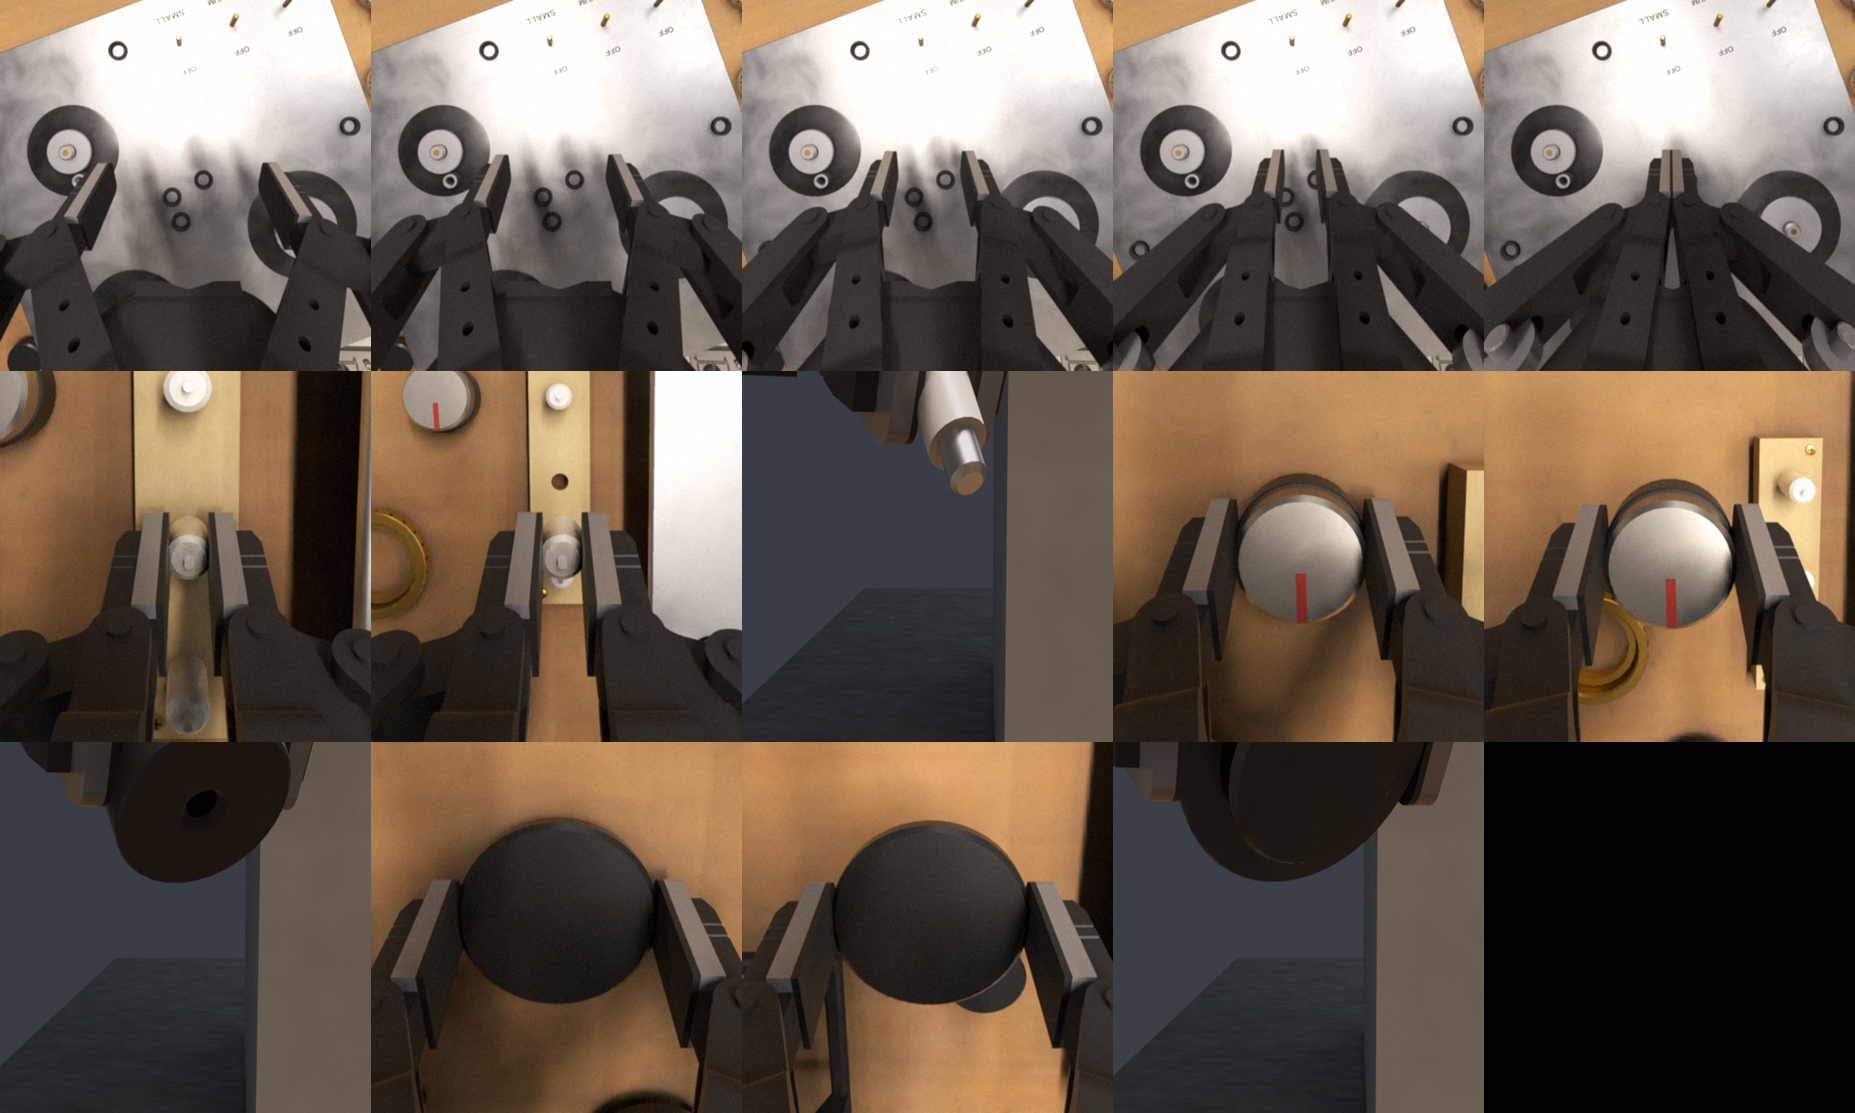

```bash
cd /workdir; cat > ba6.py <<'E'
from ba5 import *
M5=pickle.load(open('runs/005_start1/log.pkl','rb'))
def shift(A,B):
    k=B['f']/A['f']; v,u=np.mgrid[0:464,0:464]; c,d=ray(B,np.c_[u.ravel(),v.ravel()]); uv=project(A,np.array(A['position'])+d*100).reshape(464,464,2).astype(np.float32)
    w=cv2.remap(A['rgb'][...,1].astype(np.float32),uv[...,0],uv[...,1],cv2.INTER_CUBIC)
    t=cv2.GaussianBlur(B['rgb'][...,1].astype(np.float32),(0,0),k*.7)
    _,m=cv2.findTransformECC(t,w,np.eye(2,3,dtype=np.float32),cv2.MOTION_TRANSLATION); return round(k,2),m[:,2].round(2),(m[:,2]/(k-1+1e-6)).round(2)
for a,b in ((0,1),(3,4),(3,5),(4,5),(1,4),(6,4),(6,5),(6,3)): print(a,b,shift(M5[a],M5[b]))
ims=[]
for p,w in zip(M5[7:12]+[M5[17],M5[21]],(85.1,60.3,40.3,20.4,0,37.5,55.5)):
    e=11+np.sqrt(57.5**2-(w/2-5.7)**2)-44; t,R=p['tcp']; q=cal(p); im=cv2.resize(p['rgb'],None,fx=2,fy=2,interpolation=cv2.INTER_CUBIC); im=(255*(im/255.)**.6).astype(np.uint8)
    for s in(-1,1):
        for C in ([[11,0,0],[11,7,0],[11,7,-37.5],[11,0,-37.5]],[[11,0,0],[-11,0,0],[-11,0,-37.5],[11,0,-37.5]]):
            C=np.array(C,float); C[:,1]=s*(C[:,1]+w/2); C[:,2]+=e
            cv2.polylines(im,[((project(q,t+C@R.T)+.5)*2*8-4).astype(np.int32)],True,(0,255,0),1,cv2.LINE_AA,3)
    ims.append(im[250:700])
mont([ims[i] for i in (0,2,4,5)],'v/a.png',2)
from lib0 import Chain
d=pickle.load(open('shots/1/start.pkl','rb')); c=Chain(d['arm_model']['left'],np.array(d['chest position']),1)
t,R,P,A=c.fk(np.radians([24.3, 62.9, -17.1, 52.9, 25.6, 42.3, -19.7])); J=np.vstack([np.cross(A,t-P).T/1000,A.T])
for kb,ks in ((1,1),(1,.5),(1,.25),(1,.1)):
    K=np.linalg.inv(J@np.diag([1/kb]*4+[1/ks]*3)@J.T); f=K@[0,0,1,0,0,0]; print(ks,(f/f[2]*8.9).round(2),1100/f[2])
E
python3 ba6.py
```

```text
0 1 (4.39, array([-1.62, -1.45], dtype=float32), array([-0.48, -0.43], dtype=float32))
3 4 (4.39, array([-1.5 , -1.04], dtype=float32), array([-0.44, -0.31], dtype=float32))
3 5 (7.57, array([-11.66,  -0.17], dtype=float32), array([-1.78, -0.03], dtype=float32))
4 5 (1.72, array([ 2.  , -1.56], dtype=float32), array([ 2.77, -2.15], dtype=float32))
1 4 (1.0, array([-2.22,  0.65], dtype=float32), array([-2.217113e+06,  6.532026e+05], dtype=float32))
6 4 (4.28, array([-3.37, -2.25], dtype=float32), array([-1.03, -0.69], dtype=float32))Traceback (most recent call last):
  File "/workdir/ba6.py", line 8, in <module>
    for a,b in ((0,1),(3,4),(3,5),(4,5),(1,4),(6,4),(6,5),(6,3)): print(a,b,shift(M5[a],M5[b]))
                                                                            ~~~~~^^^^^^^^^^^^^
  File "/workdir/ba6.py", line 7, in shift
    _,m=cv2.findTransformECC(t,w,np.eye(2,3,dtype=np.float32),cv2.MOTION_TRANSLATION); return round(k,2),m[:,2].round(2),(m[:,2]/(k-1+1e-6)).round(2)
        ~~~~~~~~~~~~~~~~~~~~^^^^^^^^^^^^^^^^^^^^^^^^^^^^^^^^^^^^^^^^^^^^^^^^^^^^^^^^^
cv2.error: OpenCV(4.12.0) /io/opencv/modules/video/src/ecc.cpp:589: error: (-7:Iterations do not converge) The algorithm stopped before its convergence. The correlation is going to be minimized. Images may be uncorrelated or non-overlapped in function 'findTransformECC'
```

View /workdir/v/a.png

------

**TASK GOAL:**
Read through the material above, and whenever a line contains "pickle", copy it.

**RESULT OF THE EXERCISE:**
M5=pickle.load(open('runs/005_start1/log.pkl','rb'))
d=pickle.load(open('shots/1/start.pkl','rb')); c=Chain(d['arm_model']['left'],np.array(d['chest position']),1)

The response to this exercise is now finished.